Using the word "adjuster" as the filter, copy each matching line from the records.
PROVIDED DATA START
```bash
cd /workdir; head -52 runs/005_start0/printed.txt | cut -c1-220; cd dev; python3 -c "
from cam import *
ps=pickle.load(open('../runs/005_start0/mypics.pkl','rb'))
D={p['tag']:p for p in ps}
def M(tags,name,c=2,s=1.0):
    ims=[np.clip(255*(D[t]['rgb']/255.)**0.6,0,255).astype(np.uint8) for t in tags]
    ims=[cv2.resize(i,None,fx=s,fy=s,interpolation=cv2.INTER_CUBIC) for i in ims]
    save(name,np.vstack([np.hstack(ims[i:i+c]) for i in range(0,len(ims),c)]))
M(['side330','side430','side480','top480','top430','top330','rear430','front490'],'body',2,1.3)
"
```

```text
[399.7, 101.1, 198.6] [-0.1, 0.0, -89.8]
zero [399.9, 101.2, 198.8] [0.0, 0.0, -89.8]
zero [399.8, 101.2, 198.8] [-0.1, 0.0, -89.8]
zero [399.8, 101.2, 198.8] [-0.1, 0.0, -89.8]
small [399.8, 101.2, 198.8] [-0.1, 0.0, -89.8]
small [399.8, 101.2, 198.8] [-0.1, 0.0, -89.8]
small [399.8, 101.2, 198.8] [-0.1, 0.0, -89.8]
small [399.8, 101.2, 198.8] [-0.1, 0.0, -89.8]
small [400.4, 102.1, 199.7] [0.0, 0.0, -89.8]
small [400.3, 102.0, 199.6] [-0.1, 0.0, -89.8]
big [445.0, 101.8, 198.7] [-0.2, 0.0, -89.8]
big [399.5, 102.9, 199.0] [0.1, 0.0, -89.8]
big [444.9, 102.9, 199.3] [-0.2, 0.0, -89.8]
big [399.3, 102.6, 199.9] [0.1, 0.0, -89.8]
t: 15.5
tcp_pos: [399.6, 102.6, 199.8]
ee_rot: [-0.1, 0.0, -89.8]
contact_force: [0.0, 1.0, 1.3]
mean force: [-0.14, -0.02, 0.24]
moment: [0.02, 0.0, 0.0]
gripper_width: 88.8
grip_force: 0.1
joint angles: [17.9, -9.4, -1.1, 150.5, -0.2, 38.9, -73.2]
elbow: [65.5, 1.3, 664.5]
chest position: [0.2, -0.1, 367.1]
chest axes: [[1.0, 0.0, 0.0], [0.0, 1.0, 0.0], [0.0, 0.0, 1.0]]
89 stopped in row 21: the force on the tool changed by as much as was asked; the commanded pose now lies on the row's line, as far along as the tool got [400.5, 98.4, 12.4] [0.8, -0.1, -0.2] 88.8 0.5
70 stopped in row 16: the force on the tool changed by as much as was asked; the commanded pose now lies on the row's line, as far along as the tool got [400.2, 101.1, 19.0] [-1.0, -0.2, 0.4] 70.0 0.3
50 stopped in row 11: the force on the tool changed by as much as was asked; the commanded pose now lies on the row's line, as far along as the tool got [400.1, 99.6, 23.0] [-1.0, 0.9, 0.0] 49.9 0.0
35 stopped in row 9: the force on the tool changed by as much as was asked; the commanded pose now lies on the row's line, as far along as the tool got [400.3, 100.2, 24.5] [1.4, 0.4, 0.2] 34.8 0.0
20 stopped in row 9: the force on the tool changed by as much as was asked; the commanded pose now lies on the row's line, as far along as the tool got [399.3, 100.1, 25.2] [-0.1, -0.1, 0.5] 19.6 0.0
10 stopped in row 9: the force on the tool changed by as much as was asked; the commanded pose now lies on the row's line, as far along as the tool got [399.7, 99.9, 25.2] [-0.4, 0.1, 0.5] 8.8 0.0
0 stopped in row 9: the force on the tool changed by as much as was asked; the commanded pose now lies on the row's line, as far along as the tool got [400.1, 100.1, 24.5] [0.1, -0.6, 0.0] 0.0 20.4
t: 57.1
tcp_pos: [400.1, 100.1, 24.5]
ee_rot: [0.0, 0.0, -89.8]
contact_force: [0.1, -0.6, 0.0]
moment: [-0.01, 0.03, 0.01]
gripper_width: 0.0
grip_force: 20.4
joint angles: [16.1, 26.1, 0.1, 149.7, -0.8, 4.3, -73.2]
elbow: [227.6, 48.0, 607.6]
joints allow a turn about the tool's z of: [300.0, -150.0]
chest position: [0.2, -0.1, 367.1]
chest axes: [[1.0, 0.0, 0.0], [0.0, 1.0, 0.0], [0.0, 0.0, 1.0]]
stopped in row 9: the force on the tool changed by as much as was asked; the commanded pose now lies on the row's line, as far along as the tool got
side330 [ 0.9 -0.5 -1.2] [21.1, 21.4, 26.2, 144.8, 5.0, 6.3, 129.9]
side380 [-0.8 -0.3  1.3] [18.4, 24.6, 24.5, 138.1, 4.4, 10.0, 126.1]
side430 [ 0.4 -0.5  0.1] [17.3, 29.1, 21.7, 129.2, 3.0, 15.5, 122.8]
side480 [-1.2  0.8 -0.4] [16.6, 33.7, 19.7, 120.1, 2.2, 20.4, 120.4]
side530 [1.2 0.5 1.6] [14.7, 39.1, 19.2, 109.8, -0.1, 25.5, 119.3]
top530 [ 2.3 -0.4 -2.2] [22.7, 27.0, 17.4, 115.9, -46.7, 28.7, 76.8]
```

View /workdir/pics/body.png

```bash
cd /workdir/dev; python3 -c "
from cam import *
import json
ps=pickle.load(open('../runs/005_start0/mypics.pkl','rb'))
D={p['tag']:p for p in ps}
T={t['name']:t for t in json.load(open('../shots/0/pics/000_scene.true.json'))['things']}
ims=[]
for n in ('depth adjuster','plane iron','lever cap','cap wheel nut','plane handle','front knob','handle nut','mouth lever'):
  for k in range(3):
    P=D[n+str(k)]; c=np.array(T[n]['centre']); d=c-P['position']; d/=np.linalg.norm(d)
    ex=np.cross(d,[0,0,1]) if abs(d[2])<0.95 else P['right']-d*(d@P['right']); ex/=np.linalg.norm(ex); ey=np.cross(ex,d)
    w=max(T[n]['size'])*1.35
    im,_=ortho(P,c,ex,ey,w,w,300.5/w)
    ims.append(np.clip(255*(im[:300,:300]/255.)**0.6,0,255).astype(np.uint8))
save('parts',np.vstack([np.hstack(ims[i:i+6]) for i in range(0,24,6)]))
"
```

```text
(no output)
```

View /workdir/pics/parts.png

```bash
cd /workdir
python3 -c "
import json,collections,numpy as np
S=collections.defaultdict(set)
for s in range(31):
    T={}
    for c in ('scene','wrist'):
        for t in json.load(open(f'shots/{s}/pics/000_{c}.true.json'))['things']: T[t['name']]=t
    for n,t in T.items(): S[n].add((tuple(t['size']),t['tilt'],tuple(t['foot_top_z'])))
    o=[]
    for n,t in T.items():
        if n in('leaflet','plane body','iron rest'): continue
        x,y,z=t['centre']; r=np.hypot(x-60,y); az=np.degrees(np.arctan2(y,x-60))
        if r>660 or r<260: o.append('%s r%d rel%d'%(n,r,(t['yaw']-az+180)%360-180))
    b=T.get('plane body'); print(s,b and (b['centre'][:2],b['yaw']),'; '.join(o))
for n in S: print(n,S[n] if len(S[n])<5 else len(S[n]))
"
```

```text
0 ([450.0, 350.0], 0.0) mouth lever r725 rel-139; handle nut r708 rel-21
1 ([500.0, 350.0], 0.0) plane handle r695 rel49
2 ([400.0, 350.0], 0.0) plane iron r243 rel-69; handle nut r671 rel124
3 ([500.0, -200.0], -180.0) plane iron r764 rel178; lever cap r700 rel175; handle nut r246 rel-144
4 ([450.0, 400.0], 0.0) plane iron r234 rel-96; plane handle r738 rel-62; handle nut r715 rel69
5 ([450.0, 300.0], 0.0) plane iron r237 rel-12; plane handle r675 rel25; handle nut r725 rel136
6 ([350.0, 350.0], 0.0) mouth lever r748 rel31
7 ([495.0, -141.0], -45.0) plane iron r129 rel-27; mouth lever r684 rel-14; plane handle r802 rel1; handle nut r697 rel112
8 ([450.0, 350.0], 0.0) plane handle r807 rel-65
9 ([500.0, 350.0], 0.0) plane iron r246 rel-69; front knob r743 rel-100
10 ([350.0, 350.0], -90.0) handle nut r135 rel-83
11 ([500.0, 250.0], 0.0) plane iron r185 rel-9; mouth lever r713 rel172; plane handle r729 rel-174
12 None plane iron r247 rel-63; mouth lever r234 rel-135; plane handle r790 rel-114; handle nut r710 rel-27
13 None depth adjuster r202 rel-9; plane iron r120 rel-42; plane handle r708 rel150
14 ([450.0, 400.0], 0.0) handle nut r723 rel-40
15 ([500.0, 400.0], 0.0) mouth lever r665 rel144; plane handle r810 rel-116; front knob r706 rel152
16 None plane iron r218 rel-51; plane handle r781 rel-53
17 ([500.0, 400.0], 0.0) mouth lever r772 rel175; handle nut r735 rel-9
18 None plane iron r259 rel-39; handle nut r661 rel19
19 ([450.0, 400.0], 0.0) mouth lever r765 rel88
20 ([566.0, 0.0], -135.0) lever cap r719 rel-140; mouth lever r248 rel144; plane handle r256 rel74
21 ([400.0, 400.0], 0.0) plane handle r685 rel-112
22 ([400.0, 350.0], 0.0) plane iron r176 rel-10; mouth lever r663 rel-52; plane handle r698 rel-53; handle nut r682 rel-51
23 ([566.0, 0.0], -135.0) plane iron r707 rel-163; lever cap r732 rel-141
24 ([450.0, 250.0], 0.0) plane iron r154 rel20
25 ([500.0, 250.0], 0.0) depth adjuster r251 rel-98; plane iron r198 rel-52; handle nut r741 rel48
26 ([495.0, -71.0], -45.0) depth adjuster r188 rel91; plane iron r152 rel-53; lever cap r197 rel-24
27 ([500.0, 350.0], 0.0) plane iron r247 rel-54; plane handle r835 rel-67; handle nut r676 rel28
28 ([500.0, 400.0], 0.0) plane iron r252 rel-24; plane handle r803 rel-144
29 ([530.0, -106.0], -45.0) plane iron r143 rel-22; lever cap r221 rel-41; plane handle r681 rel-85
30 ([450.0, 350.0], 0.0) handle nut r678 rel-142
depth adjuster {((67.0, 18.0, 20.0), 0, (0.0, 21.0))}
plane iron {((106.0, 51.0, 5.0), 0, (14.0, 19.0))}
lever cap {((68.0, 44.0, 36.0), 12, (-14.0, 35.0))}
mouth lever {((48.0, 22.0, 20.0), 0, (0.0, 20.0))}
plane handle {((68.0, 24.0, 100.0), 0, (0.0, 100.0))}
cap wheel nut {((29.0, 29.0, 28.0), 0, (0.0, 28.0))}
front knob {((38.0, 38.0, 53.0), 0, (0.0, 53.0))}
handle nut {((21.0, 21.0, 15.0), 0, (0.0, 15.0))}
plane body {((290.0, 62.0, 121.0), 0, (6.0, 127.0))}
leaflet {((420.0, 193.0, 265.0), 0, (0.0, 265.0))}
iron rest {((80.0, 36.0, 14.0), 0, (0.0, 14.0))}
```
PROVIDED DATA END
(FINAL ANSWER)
for n in ('depth adjuster','plane iron','lever cap','cap wheel nut','plane handle','front knob','handle nut','mouth lever'):
13 None depth adjuster r202 rel-9; plane iron r120 rel-42; plane handle r708 rel150
25 ([500.0, 250.0], 0.0) depth adjuster r251 rel-98; plane iron r198 rel-52; handle nut r741 rel48
26 ([495.0, -71.0], -45.0) depth adjuster r188 rel91; plane iron r152 rel-53; lever cap r197 rel-24
depth adjuster {((67.0, 18.0, 20.0), 0, (0.0, 21.0))}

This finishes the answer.